I had my big welcome home party tonight at my loft. Great friends, lots of laughs, and a night I'll never forget. The life of your pal WunderGlo is very, very sweet these days. I'd write more, but my bed is looking way too comfortable right now.

Friday
Mar042011

Getting My Stitches Out and My Appetite Back

I awoke bright and early this morning and, along with Will and my mom, headed to Dr. Ramos's office for the big event: the removal of my stitches. From the big, long incision wound to the left and right chest tube sites. I have to admit, I've been a little nervous about the suture removal -- as my wounds have healed, I've accumulated little scabs and not-so-little scabs which grew exactly above some of the sutures. You can imagine why I was a little anxious -- to remove the sutures, Dr. Ramos would have to remove the scabs. Yikes.

Still, despite my anticipation of the stinging pain, I was very excited to see Dr. Ramos. Having him pluck out my sutures seemed right, like things were coming full circle. After all, Dr. Ramos was the first doctor to diagnose me, the man who removed my first tumors in my small and large intestine, and the first soul to see all the cancer that Dr. Sugarbaker removed. Plus, he's an awesome and fun guy and I couldn't wait to give him a hug.

We got to his office, and about 20 minutes later, I was reclined, Dr. Ramos was snipping, and I was being freed of the sutures that once bound my flesh together. Did it hurt, you may ask? Yes, but not as much as I thought it would. Not even close. Dr. Ramos promised that he would make sure it wouldn't really hurt, and it didn't. I only had to close my eyes and clench my teeth once, and it was only for about 2
seconds.

Strangely enough, the minute the sutures were out, I was hungry. And I ate. Then took a nap. Then ate, and ate, and ate. Not a Herculean amount, mind you, but an almost normal human being amount. This is major progress on the appetite front, and a great sign to me that my body is really and truly bouncing back.
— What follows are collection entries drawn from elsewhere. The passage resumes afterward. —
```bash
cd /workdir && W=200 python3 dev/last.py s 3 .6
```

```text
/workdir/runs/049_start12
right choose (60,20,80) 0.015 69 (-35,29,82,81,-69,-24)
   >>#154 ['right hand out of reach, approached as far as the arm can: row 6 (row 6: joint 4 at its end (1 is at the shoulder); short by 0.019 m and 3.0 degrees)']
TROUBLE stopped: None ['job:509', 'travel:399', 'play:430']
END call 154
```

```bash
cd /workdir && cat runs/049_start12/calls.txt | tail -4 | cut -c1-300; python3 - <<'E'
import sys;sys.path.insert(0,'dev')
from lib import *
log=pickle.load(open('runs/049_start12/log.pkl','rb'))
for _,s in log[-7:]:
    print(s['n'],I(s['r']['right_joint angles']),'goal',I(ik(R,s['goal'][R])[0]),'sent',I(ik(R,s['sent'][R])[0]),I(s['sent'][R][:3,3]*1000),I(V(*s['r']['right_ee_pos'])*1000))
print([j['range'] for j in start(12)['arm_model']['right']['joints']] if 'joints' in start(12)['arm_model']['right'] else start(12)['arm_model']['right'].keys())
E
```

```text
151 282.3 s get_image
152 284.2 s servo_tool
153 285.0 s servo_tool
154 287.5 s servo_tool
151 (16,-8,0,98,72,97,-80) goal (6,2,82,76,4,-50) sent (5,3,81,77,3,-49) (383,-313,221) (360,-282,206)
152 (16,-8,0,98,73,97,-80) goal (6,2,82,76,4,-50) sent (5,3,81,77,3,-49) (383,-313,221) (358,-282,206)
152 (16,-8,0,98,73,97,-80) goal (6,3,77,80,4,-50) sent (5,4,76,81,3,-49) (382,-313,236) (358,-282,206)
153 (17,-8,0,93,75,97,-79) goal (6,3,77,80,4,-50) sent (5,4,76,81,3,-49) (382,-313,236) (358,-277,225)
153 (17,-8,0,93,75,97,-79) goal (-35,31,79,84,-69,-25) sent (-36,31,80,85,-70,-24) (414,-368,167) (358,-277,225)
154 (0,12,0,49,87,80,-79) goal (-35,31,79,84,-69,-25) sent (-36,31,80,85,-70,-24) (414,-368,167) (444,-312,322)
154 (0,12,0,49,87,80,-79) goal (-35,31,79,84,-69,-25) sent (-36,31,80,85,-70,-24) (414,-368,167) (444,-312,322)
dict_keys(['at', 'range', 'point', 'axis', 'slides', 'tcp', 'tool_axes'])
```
Hard to believe that a month ago today, I had 13 tubes in my body in the ICU. Time flies. Time heals, too.

Friday
Mar042011

OMM Welcomes Me Home

Exactly one month after my surgery, and exactly one week since I touched down back in L.A., my O'Melveny family welcomed me home in grand fashion. At 4pm, my colleagues and friends all gathered on the 18th floor, in our attorney dining room, to shower me with the love and support they've given me since the day I joined the firm. I walked into the room to applause, hoots, and hollers from some of my favorite people, and was immediately immersed in hug after hug. It felt incredible to see everyone and to feel how genuinely glad they were that everything worked out perfectly for me. 

I'd been looking forward to this day for a long time -- probably since I learned about my diagnosis last September. This day would be a truly triumphant one. Throughout my treatment, I dreamed about returning back to the firm post-surgery, utterly victorious over cancer and planning my return to my life as a full-time associate at OMM.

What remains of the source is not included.